Prove statement on matrices.

Question

Let $A_i \in \operatorname{Mat}_{n \times n}(\mathbb{R})$, $A_i = (A_i)^T$ for $i \in \{1, \dots, n\}$. Let $\sum_{i = 1}^{n}{A_i} = E$ (identity), $\sum_{i = 1}^{n}{\operatorname{rk} (A_i)} = n$. How one can prove, that $\forall i \neq j A_i \times A_j = 0$?

Answer 1

Since $\sum\limits_{i = 1}^{n}{\operatorname{rk} (A_i)} = n$ and $\sum\limits_{i = 1}^{n}{A_i} = E$, we see that $\mathrm{im} A_{i} \cap \mathrm{im} A_{j} = 0$ for $i\neq j$. Since $A_i$ is symmetric, it is diagonal in some basis $v_1, ..., v_n$. If $\mathrm{rk} A_i = k$, then there are $k$ vectors $v_1, ..., v_k$ for which $Av_i = \lambda_i v_i$ with nonzero $\lambda_i$, Let's choose them for each matrix $A_i$, together getting $n$ vectors. I claim they are linearly independend, indeed: their span contains image of $A_1 + ... + A_n$, which is whole $\mathbb{R}^{n}$. Now, how the matrices look in this basis? $$ A_i= \left[ \begin{array}{c|c|c} 0 & 0 & 0\\ \hline \mathrm{something} & \mathrm{diag}(\lambda_1, ..., \lambda_k) & \mathrm{something} \\ \hline 0 & 0 & 0 \end{array} \right] $$ And for every $i$ nonzero rows are different. But all $A_i$ sum up to $E$, so $\mathrm{something} = 0$ in every matrix, and all the lambdas are $1$, and such matrices commute.

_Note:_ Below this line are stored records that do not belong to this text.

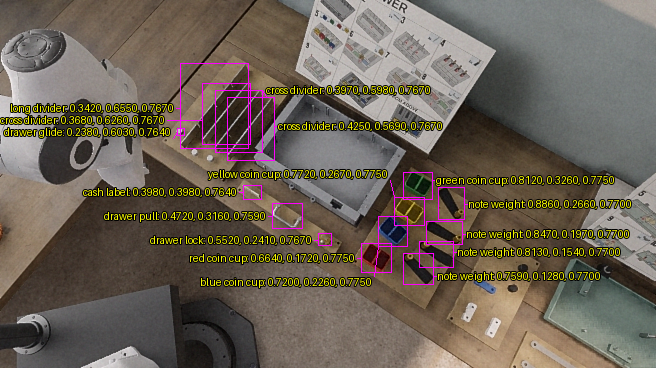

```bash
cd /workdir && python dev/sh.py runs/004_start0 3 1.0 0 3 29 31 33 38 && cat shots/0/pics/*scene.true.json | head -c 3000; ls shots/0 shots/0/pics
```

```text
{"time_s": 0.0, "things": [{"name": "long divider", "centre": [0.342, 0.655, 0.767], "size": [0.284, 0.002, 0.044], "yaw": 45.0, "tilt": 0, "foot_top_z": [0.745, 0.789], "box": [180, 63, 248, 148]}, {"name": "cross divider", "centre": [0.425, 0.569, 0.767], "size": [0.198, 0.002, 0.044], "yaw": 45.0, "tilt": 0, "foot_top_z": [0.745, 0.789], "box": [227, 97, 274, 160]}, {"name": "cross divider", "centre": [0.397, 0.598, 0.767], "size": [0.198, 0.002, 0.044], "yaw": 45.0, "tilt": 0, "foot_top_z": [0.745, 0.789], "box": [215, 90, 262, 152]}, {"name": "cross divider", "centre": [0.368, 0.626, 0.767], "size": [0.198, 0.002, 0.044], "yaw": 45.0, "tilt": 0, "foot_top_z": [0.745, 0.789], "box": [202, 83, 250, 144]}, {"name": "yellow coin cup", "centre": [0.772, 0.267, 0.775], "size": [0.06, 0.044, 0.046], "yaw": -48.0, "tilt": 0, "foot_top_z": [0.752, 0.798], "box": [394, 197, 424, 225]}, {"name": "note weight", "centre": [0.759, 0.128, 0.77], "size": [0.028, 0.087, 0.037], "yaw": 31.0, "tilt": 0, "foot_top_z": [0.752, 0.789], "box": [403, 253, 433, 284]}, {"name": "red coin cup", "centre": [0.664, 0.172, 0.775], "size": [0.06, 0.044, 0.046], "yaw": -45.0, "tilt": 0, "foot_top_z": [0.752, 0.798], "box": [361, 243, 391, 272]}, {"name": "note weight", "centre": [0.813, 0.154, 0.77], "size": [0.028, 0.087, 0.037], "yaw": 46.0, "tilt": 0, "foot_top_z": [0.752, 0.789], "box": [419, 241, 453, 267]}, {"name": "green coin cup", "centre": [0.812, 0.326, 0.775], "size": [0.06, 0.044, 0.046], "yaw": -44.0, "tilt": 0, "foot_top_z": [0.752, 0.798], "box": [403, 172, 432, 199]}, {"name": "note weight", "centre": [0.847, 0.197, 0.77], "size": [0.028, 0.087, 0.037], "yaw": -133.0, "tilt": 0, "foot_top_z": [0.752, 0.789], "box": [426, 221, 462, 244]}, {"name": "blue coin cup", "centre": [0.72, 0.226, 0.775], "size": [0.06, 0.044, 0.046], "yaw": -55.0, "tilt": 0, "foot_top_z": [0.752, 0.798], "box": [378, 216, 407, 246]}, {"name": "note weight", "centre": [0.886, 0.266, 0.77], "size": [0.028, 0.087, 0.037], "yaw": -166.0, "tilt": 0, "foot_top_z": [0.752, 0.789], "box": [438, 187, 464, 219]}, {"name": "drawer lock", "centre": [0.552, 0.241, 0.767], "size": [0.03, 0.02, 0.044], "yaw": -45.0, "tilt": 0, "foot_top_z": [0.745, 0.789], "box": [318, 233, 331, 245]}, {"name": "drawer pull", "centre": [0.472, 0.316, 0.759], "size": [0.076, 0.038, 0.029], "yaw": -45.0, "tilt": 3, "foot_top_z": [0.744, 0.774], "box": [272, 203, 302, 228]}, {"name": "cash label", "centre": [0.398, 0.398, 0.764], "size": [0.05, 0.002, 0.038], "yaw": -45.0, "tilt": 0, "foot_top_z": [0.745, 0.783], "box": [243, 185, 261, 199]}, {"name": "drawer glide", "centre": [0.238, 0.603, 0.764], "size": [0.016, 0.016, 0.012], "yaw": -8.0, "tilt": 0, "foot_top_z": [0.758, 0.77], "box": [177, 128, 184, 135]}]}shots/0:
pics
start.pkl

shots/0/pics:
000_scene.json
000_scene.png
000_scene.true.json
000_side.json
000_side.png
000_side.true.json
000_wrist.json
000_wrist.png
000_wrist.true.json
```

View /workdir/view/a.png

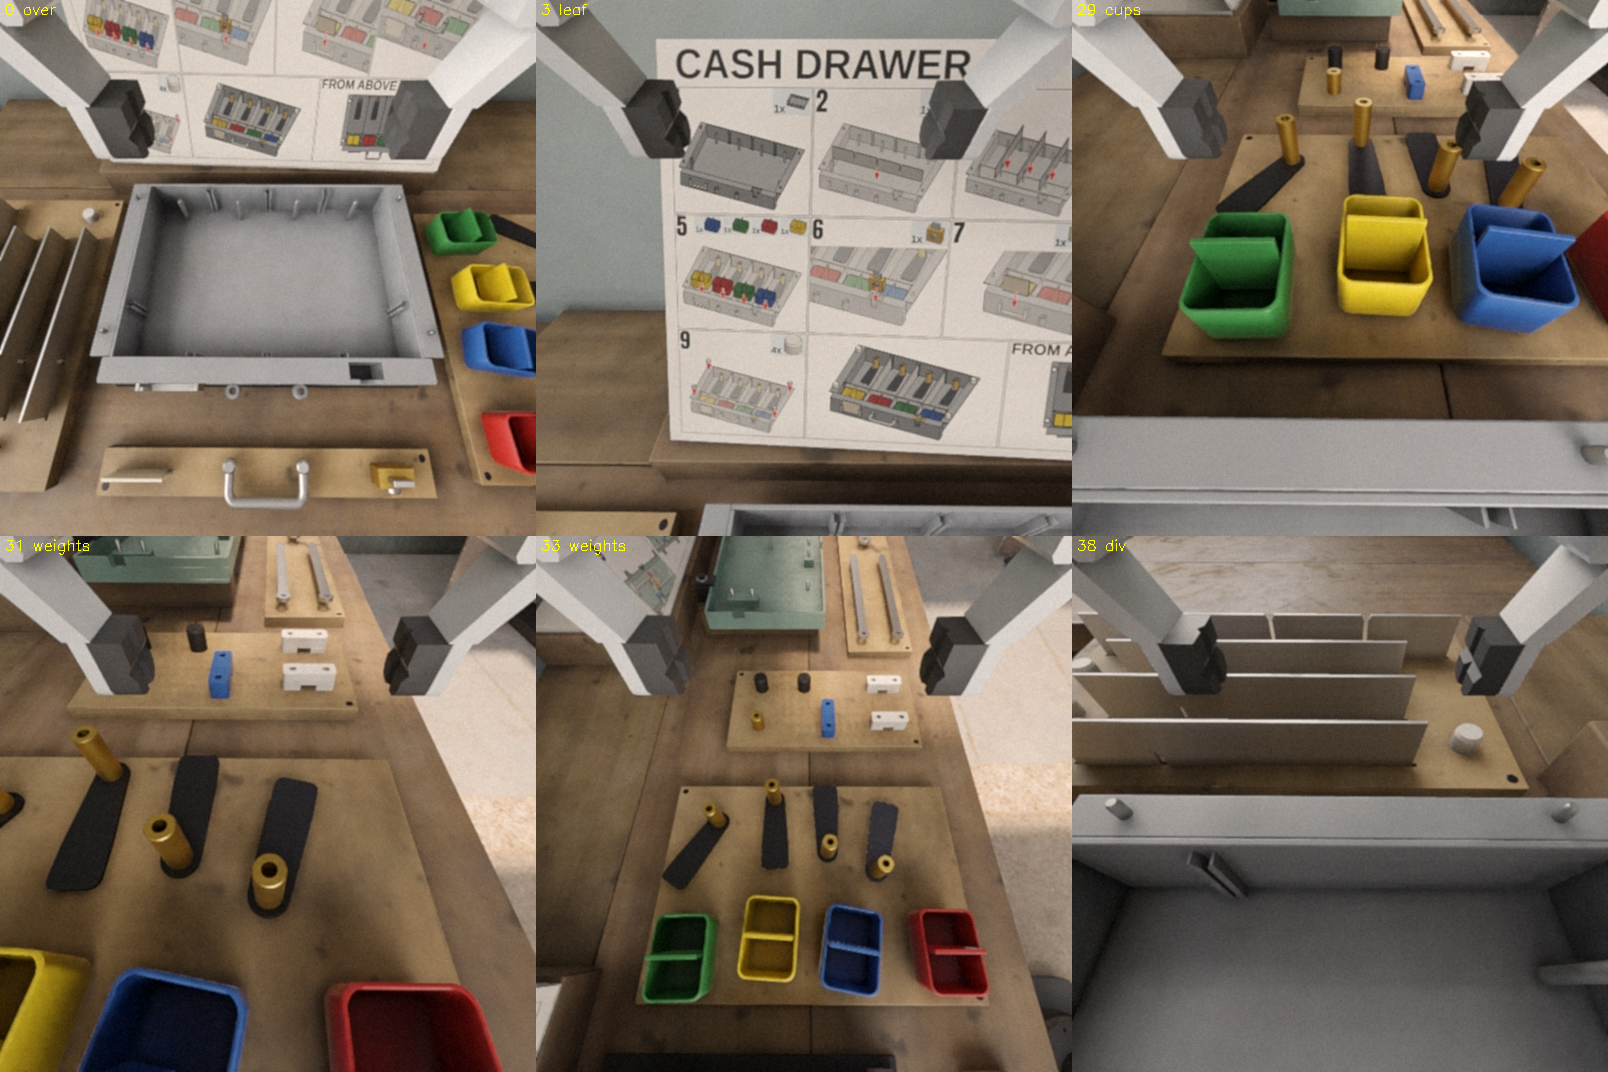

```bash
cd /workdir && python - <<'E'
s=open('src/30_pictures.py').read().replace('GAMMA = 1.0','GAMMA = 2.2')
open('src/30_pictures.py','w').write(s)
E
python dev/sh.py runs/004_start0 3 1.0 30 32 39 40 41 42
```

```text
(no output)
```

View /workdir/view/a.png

The previous argument was the following and it lacks reasoning as was pointed out in the comments: Fix $i$, since $A_{i}$ is symmetric, it is diagonal in some basis, with nonzero diagonal entries going first (let's say there are $k$ of them) and zero entries going afterwards (thus everything below first $k$ rows is $0$). In such a basis all the other $A_{j}$ will have to have first $k$ rows being $0$, otherwise their image would intersect with image of $A_{i}$. But then $A_{i}A_{j} = 0$ trivially.